Он снова покачал головой.
– У тебя есть устремления? Планы?
– Вот если бы ты не затевал сегодня игру в вопросы и ответы, мне было бы легче воспринимать этот разговор всерьез.
Он поцокал языком.
– Ух какая сердитая.
– Скорее усталая. Можешь это себе представить? Давай я пойду, а?
– Не знаю почему, но ты мне нравишься, – сказал он. – Я был бы рад, если бы у тебя что-то начало получаться.
Она не стала ждать, что он еще скажет. В вестибюле три сослуживицы шнуровали кроссовки: в понедельник после работы женская пробежка, повышает чувство локтя. Кому за тридцать, а кому и за сорок, все замужем, у двух дети, и чтобы узнать, что они думают о Пип, суперсил не требовалось: нытик, неудачница, считает, что все ей должны, юный магнит для Игорева Взгляда, использует его снисходительность во вред делу, особа без детских фотографий на стенках отсека. Во многом, признавала Пип, это справедливо: едва ли какая-нибудь из них могла бы так грубить Игорю и не быть уволенной, – и все-таки она обижалась, что ее никогда не приглашают на пробежку.
– Как день прошел, Пип? – спросила ее одна из них.
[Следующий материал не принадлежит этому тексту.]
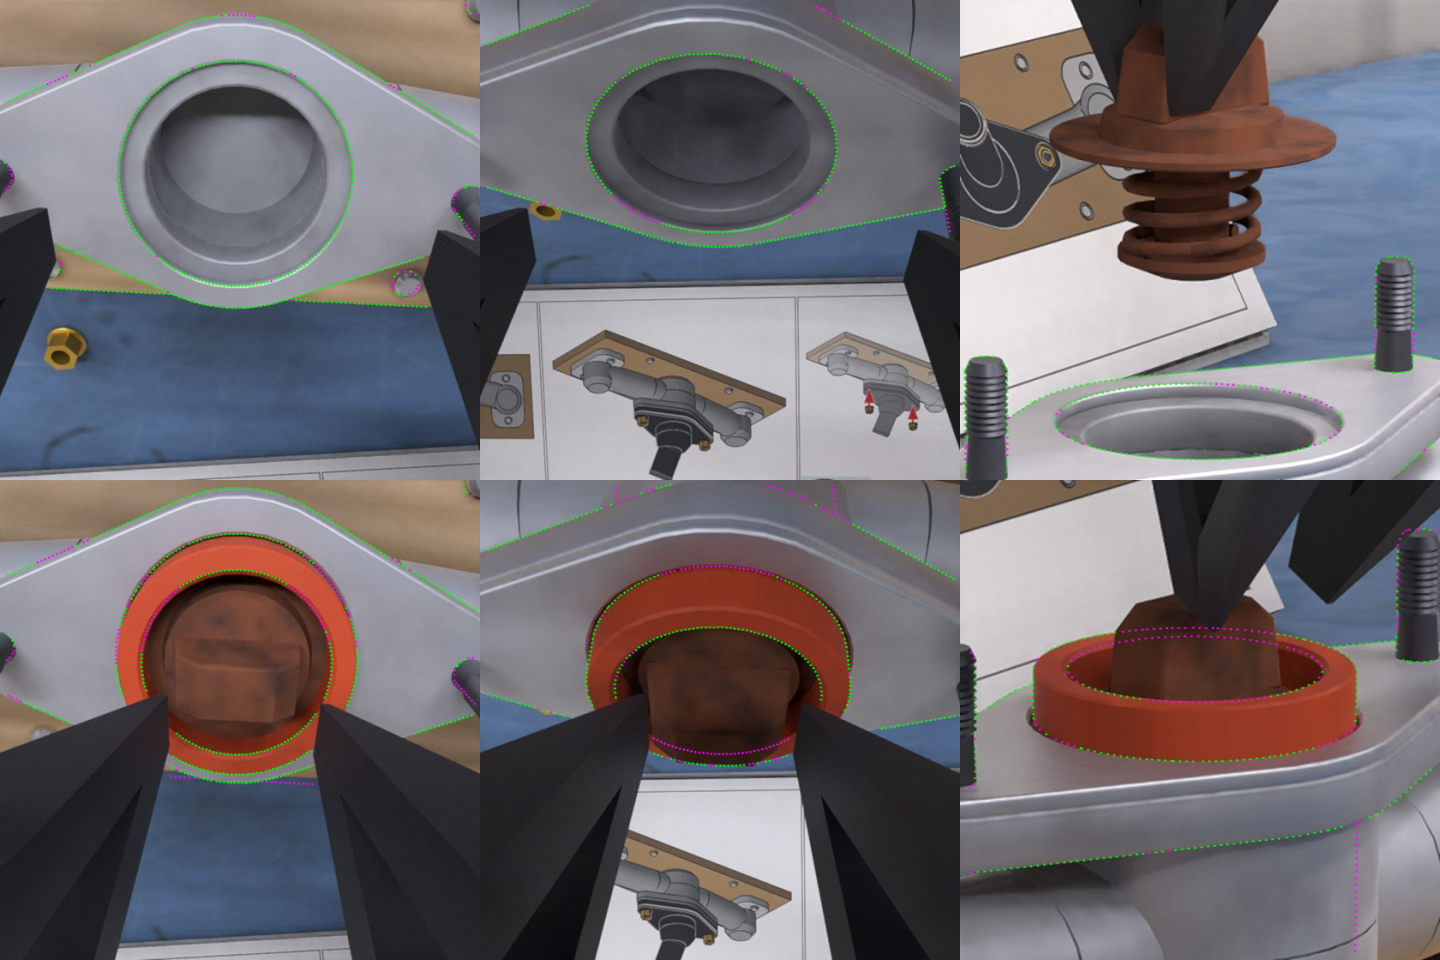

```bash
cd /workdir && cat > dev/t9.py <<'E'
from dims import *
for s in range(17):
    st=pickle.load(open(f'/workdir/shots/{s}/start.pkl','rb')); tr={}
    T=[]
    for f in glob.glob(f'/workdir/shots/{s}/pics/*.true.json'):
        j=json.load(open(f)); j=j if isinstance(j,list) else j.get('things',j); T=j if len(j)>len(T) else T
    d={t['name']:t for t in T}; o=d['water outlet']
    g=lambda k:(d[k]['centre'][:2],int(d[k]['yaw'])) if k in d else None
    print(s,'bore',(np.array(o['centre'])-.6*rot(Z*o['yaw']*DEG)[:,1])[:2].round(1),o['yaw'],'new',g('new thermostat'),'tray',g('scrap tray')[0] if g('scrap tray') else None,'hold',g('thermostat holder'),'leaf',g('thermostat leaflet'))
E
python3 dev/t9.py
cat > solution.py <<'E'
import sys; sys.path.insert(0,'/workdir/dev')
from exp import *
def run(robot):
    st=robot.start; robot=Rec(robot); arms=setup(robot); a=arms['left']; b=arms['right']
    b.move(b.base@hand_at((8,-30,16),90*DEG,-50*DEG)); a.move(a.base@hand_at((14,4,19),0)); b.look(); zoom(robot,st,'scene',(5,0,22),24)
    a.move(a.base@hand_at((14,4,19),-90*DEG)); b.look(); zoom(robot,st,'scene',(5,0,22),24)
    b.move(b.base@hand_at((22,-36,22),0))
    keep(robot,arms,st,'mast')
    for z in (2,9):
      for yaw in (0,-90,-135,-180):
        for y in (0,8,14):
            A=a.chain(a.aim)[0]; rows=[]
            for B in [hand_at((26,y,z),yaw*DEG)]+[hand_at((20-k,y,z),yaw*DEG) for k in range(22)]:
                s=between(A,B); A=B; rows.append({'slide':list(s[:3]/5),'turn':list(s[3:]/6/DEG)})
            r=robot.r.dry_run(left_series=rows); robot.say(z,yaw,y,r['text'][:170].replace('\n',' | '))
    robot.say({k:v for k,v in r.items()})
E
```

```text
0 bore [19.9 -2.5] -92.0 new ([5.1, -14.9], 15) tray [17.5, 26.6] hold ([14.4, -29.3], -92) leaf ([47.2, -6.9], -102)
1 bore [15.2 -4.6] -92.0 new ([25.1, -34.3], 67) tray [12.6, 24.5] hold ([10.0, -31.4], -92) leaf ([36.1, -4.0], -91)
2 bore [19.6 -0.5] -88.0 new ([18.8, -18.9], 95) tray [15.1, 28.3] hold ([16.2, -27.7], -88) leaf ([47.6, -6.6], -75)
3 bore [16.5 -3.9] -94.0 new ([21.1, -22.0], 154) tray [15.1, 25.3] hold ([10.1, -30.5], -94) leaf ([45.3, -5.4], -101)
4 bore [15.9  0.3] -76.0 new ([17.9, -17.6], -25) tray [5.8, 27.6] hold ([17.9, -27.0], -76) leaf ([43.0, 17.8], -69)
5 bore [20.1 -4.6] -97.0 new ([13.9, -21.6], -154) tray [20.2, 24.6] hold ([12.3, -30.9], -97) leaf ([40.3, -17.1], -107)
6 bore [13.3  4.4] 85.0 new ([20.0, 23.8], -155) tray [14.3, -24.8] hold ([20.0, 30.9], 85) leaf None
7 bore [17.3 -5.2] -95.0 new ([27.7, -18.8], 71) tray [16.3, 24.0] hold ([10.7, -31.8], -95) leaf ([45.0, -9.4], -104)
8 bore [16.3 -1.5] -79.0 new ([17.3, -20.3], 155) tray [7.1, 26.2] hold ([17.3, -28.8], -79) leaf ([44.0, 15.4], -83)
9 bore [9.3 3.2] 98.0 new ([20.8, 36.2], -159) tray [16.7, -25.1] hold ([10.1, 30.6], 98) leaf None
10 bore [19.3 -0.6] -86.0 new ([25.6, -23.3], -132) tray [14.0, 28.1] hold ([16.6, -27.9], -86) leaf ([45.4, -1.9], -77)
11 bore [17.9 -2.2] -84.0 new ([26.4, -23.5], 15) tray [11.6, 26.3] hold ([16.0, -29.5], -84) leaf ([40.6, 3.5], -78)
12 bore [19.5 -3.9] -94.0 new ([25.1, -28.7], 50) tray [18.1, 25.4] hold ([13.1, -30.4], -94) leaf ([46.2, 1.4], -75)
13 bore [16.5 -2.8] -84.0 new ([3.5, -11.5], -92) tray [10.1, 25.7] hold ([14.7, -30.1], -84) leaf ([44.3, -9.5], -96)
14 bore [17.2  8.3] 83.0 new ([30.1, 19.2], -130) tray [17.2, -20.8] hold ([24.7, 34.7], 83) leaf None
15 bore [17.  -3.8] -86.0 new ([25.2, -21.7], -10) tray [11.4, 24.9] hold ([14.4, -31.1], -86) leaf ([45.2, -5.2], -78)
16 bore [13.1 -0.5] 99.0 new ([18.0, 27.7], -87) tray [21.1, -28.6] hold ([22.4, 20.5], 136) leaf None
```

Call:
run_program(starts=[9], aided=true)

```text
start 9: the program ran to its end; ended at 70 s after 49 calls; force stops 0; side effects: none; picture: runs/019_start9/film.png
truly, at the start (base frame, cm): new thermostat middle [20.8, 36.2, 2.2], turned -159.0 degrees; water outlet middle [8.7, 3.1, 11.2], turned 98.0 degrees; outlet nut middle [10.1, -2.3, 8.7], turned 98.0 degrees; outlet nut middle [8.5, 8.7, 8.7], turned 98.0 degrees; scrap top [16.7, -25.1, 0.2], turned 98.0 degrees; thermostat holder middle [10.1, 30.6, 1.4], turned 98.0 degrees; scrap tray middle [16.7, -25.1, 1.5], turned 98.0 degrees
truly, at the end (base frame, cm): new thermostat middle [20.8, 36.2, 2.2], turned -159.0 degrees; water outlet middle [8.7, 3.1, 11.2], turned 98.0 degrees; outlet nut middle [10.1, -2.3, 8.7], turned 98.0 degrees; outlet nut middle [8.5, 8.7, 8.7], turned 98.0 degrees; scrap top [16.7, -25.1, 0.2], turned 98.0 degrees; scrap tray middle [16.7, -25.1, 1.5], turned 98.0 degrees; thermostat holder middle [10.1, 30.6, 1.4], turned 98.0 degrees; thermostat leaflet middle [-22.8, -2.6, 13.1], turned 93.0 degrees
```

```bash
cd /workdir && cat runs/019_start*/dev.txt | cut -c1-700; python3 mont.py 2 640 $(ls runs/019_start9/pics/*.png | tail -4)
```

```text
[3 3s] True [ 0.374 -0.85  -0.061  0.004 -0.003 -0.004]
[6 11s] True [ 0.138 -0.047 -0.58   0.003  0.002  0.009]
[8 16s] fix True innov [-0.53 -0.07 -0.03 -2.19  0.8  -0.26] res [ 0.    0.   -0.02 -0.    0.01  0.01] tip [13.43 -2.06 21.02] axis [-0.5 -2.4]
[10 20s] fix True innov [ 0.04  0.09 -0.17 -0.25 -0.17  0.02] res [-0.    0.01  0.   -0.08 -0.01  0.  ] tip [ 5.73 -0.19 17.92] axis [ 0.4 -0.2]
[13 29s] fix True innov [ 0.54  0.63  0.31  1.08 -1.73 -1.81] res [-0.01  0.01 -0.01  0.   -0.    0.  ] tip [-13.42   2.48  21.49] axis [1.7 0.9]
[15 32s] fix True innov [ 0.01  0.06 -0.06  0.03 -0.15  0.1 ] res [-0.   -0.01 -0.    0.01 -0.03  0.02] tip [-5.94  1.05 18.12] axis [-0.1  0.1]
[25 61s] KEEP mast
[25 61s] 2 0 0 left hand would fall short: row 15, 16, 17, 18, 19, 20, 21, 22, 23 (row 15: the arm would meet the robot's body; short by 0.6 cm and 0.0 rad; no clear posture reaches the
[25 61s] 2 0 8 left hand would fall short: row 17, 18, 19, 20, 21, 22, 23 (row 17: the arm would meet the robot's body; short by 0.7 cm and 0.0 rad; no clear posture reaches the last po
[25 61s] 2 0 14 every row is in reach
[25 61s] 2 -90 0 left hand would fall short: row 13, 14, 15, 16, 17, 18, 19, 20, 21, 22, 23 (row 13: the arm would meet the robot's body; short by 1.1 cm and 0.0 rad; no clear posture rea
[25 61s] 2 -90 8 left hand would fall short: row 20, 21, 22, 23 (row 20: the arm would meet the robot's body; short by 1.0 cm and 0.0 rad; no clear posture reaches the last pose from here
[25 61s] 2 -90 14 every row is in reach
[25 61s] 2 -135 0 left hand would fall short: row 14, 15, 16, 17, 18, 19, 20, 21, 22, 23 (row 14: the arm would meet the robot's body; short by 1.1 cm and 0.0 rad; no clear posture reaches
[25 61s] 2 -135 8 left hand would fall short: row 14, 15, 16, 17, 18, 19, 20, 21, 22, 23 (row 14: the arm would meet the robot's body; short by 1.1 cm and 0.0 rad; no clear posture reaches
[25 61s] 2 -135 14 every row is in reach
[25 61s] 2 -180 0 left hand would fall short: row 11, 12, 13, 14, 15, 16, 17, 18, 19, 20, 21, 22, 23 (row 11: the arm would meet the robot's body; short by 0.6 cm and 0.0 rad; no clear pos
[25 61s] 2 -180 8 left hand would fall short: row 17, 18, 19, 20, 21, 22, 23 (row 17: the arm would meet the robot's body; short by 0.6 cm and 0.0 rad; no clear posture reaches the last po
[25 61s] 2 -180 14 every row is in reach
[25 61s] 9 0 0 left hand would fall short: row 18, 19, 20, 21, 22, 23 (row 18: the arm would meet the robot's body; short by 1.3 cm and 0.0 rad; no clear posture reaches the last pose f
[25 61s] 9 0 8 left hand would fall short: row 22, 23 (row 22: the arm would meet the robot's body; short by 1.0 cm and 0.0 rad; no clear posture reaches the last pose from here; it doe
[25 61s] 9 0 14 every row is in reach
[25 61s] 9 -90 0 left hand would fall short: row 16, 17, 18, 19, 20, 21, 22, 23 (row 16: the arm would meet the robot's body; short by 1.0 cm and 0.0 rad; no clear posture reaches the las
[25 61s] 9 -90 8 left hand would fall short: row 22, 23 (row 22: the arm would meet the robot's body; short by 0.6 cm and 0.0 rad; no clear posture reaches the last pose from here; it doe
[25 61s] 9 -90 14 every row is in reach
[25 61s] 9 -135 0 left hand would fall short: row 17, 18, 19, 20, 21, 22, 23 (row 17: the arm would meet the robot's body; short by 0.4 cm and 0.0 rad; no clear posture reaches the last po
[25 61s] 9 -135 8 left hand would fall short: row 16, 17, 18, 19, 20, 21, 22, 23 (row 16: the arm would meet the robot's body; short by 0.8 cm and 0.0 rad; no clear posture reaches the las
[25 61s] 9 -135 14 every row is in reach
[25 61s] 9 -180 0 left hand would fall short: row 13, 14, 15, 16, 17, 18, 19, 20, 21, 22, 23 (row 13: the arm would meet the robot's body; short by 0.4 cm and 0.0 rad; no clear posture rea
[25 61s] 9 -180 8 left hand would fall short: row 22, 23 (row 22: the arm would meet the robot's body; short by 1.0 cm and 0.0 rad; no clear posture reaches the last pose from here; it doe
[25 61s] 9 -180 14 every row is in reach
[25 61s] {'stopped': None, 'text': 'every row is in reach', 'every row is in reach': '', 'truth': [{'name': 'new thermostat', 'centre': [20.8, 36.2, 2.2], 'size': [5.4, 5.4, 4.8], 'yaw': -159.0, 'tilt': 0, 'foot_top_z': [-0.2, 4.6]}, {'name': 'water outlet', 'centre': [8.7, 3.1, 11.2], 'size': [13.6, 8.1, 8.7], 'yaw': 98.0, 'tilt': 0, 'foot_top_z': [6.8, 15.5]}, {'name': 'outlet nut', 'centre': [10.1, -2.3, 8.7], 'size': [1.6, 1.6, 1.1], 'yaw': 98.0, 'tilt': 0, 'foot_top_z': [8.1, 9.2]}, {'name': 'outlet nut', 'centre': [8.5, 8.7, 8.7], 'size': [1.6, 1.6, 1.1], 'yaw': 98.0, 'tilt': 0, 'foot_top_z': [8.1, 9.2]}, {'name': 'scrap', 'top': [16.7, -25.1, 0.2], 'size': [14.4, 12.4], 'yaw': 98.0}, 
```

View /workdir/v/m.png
– Даже не знаю. – Что бы такое сказать, что не прозвучало бы как жалоба? – Кто-нибудь из вас знает рецепт веганского торта из цельнозерновой муки, чтоб не очень много сахара?
Все три уставились на нее.
– Да, понимаю, понимаю, – сказала она.
– Все равно что спросить: как устроить хорошую вечеринку без выпивки, сладостей и танцев, – заметила другая сослуживица.
–
– Нет, масло – животный продукт, – сказала первая.
– А топленое? Это же просто жир без молочного белка.
– Животный жир, животный.
– Хорошо, спасибо, – промолвила Пип. – Приятной пробежки.